Within the past five days perhaps the most important five days in the history of the Kings Sacramento thrust itself back into the game. After years of arena uncertainty, economic woes, fan alienation and, most recently, a growing sense that Sacramento could not compete with Seattle, Mayor Kevin Johnson made the play of plays.
He formed a billionaire boys' club, tossing bucks into this Sacramento vs. Seattle equation. Ron Burkle. Mark Mastrov. Vivek Ranadive. Steve Jacobs. If not quite as sexy as the Miami Heat signing, say, LeBron James, who cares? Sacramento is competing for survival, not a title. The immediate goal is to keep breathing, not sweat all over a championship trophy.
"We did our part," the elated mayor said after the City Council approved a public contribution to a proposed $448 million downtown facility. "It's in (the NBA owners') hands now."
In a brick-by-brick process, NBA Commissioner David Stern and his board of governors have been given plenty of reason to slam on the brakes.
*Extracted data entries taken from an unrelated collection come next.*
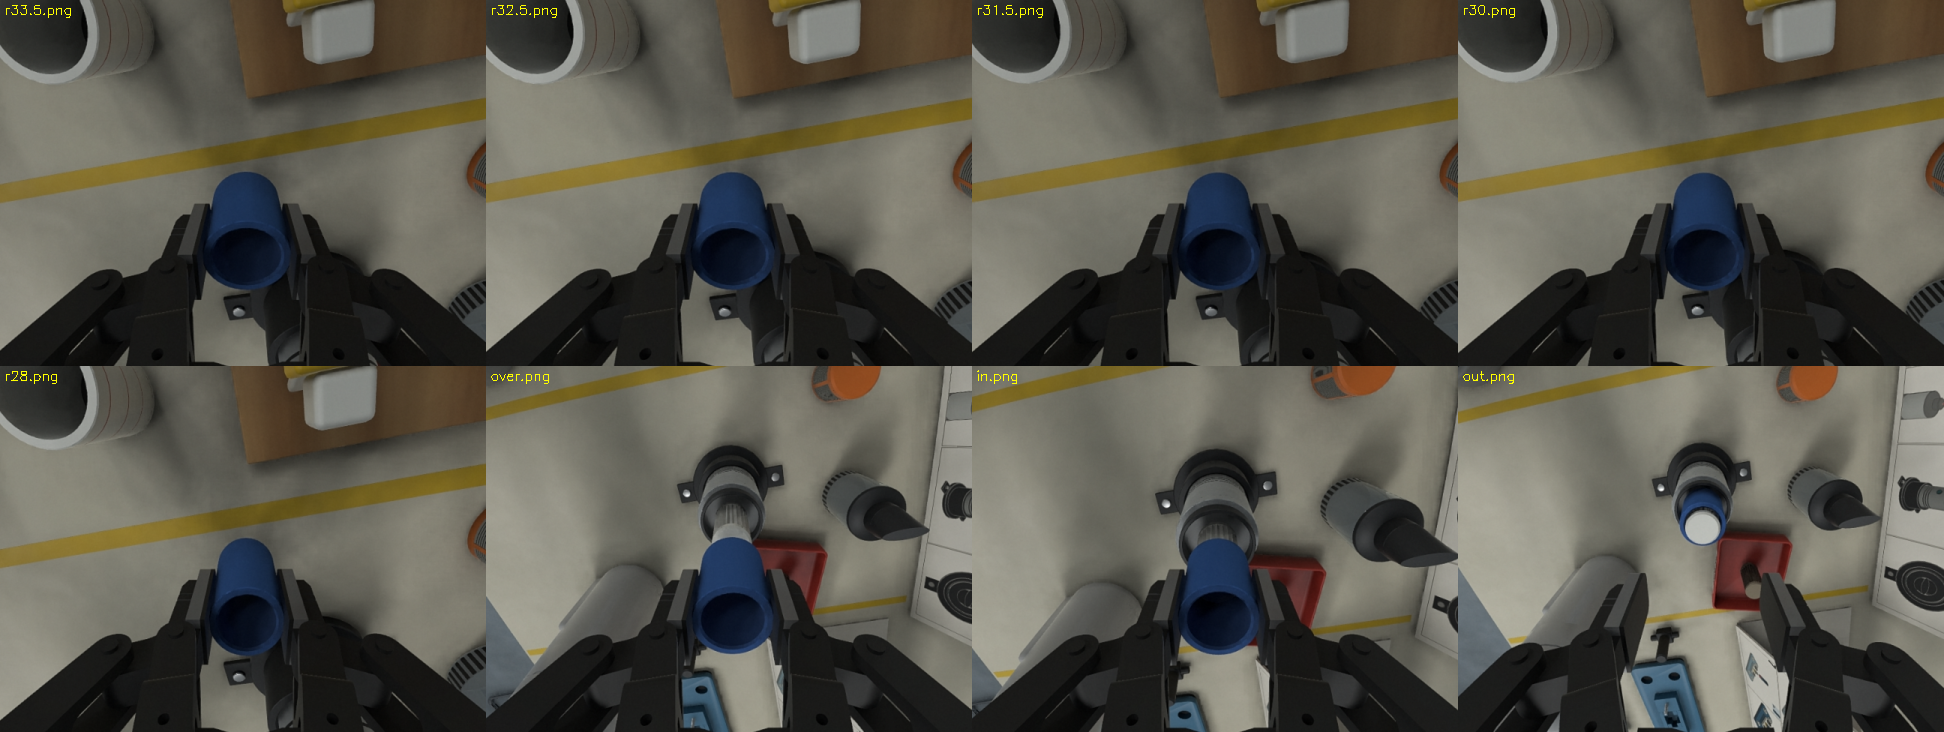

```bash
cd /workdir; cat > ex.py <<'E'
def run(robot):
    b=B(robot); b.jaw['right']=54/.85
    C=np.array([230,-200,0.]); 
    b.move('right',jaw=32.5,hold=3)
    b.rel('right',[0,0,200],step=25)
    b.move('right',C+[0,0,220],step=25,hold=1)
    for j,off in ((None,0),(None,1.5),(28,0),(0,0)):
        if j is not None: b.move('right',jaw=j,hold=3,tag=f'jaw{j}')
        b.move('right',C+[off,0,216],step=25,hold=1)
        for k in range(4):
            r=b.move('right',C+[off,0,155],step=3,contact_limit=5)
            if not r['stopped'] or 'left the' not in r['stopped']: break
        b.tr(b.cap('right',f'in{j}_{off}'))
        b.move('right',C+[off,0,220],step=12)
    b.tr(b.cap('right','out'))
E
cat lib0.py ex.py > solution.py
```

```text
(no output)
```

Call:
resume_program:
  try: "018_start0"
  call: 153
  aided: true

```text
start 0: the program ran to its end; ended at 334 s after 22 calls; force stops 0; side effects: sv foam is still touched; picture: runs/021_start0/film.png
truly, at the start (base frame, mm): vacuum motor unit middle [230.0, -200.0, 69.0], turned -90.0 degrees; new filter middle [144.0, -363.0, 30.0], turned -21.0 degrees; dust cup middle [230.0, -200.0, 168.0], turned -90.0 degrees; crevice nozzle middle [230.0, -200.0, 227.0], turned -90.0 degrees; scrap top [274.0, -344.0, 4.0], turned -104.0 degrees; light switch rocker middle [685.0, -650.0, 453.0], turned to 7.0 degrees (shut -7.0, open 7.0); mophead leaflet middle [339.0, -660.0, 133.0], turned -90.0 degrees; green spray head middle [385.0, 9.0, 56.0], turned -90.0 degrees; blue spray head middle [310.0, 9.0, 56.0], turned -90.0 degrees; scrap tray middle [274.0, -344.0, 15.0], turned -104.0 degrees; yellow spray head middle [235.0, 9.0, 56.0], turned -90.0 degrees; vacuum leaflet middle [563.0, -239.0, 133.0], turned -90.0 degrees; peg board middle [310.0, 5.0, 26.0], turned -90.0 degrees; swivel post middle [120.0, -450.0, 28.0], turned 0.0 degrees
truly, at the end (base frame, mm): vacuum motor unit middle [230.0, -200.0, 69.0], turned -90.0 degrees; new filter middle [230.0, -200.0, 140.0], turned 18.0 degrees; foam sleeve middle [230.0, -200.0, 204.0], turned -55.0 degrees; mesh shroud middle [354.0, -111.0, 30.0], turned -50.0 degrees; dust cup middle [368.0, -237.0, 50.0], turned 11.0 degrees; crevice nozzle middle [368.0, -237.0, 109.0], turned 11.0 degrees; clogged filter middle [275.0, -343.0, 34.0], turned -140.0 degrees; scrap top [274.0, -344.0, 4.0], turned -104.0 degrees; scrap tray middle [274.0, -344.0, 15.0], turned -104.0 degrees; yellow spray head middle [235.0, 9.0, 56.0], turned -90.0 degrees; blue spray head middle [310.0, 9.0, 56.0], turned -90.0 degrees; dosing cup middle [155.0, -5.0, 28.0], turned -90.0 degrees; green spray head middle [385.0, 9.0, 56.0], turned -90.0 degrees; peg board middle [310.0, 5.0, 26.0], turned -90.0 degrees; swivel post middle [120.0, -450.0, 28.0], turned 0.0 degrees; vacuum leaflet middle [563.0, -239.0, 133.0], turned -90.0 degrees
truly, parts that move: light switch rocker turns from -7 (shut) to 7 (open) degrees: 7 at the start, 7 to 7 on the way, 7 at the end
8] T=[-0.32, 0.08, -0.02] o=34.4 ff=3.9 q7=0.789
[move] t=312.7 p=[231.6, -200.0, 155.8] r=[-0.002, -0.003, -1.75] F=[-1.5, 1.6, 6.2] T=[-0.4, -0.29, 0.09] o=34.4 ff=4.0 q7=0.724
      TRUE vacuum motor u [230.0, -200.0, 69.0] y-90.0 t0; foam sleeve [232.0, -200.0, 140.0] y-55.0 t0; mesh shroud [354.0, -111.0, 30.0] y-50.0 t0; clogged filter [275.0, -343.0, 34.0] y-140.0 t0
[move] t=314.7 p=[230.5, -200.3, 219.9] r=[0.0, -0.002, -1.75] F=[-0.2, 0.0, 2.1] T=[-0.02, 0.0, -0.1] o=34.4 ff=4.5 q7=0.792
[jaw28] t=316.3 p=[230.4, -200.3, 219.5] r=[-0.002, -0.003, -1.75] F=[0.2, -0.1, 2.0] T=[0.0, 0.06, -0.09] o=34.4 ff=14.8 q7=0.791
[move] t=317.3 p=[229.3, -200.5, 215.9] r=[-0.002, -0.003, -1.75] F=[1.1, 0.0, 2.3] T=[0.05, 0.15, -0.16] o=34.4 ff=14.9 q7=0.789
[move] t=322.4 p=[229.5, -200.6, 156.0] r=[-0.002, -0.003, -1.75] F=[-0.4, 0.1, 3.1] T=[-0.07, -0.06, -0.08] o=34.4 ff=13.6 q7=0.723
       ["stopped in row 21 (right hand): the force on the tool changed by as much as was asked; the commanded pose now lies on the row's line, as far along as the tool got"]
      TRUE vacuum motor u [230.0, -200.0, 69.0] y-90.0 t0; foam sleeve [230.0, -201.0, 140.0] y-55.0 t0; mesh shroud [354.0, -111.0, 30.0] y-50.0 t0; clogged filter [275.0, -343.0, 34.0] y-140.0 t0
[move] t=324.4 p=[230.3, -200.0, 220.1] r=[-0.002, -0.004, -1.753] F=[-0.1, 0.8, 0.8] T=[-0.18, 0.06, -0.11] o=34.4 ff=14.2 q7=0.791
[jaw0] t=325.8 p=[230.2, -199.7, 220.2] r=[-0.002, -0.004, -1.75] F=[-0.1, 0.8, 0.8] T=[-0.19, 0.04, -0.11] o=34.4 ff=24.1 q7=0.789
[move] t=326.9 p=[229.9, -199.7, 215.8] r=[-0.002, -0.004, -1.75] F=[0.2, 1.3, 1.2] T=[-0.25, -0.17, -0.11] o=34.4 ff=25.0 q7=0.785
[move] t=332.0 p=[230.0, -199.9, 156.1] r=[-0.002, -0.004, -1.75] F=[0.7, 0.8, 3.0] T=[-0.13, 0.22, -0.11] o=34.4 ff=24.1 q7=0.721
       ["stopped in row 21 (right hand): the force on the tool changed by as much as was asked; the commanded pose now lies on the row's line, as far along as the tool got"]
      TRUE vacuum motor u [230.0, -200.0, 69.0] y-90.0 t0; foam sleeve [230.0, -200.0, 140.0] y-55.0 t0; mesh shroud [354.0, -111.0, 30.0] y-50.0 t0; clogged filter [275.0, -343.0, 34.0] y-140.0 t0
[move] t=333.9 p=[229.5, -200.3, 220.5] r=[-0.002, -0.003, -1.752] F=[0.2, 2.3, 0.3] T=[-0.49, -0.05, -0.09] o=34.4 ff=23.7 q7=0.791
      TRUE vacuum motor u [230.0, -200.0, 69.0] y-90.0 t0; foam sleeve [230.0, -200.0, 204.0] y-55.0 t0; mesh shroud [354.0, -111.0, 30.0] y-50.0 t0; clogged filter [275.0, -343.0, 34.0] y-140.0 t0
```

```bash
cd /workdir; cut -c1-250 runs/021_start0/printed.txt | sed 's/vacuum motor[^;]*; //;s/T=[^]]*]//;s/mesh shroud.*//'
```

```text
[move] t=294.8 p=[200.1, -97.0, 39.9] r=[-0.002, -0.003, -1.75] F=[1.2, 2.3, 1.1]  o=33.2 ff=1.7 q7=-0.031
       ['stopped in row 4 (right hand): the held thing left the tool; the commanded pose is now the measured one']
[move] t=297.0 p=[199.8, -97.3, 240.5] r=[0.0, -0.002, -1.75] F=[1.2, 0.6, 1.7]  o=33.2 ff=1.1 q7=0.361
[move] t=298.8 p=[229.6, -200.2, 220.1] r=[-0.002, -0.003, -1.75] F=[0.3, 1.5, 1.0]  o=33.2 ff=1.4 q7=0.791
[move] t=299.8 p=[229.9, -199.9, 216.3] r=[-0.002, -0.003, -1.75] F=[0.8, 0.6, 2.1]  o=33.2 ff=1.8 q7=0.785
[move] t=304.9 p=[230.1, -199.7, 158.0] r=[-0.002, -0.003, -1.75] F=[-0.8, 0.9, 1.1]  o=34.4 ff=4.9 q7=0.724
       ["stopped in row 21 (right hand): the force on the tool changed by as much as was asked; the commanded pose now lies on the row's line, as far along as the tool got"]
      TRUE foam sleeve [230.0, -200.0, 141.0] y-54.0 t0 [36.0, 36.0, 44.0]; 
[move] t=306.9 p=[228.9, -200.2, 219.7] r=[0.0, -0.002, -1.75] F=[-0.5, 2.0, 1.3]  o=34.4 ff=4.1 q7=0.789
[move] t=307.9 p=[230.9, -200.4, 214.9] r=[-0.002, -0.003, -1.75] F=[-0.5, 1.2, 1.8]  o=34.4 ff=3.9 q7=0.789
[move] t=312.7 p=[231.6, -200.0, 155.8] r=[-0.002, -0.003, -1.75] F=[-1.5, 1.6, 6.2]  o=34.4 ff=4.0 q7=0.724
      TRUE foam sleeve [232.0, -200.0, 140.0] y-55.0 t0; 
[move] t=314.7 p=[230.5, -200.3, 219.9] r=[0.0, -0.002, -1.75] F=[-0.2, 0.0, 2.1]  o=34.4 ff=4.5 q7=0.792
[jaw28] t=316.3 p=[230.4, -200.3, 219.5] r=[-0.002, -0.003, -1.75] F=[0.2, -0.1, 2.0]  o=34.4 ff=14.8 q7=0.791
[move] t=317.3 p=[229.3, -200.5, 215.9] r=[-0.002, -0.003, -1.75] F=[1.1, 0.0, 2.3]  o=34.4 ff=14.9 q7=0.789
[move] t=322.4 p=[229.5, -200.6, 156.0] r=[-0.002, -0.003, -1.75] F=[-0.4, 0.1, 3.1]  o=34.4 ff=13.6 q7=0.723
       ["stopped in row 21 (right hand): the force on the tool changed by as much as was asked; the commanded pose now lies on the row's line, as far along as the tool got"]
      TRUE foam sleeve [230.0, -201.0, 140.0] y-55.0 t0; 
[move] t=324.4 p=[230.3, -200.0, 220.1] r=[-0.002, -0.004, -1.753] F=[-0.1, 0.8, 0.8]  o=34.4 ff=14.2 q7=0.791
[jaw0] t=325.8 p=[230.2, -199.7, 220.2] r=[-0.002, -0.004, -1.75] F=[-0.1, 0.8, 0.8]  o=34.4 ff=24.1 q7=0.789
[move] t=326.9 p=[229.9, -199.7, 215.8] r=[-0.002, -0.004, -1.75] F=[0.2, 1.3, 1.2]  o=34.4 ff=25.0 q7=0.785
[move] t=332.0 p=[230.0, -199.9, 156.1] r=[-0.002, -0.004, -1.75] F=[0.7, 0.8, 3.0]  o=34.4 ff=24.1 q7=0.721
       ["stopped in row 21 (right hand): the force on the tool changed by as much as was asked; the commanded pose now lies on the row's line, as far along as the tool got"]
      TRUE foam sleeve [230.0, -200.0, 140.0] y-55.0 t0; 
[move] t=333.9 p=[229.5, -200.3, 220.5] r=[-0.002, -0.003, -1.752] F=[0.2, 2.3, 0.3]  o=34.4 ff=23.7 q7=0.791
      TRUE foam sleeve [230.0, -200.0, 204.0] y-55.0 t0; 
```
While Chris Hansen and Steve Ballmer have signed an agreement to purchase the Maloofs' majority interest in the Kings and are pressing forward with plans for an arena in Seattle, the dramatic developments in Sacramento strengthened an already compelling argument to keep the Kings where they are albeit, in a modern downtown sports and entertainment complex.
First came word that four major investors had joined forces. Then came the 7-2 vote by the City Council. Then came Johnson's announcement that he has received $50 million in corporate sponsorships from an estimated 25 local companies.
Not to be outdone and the games will play on Ballmer bid $15 million for Bob Cook's 7 percent ownership shares in the Kings that are in bankruptcy. The Kings' other minority owners have 15 days to match the offer, though as of late Wednesday their intentions were unclear.
But what is clear is this: The scouting report on the Kings and their future in Sacramento no longer consists of short soundbites and one skinny chapter for night-time reading.
The league's other owners, who are empowered by NBA bylaws to approve or refuse franchise sales and relocations, have some serious studying, evaluating and reviewing ahead.
"The NBA has never, ever, in the history of the NBA it would be unprecedented to rip a team out of a city that has done everything that was expected of them," Johnson said. "They need to know that you cannot take our team away from us. Our market and our fans speak for themselves."
That said, momentum is an unfailingly fickle beast. It defies definition and predictability and sometimes even logic, which Johnson, as a former NBA All-Star point guard, appreciates more than most. Hence, his reasons for plotting another dynamic presentation Wednesday in New York, when the Seattle and Sacramento groups address members of the league's finance/relocation committee. Burkle, Mastrov, Ranadive and Jacobs are expected to attend.
And what will be the pitch? The prospective owners are visitors to the capital city, but Johnson is a Sacramento native who knows the real deal. Nineteen sellout seasons in 27 years. Two of the league's longest home-court winning streaks. The only major-league sports franchise in town. The 20th-largest television market in the country. An improving economy. A shift in political will (evidenced by the 7-2 approval on a public contribution). The presence of the four major investors. The NBA's reluctance to abandon established markets.
And again and again and again the four major investors the four major investors the four major investors.
"Burkle was very optimistic about our chances of keeping the Kings here," council member Steve Cohn said Wednesday. "He gave me lot of confidence."
Who knows how this all ends? But it seems safe to say this Sacramento/Seattle rivalry is encroaching on Kings/Lakers. In the ensuing weeks, elbows will be thrown, taunting will be prevalent, strategy sessions will continue into the wee hours. It will become heated, maybe nasty. Stern might be forced to send his best crew out west to officiate.
"We have an ownership group in place that is playing to win," Johnson said Tuesday. "They do not want to come in second place."
The risks are considerable, the stakes enormous. Second place for Sacramento means losing a team, with virtually no shot at a rematch.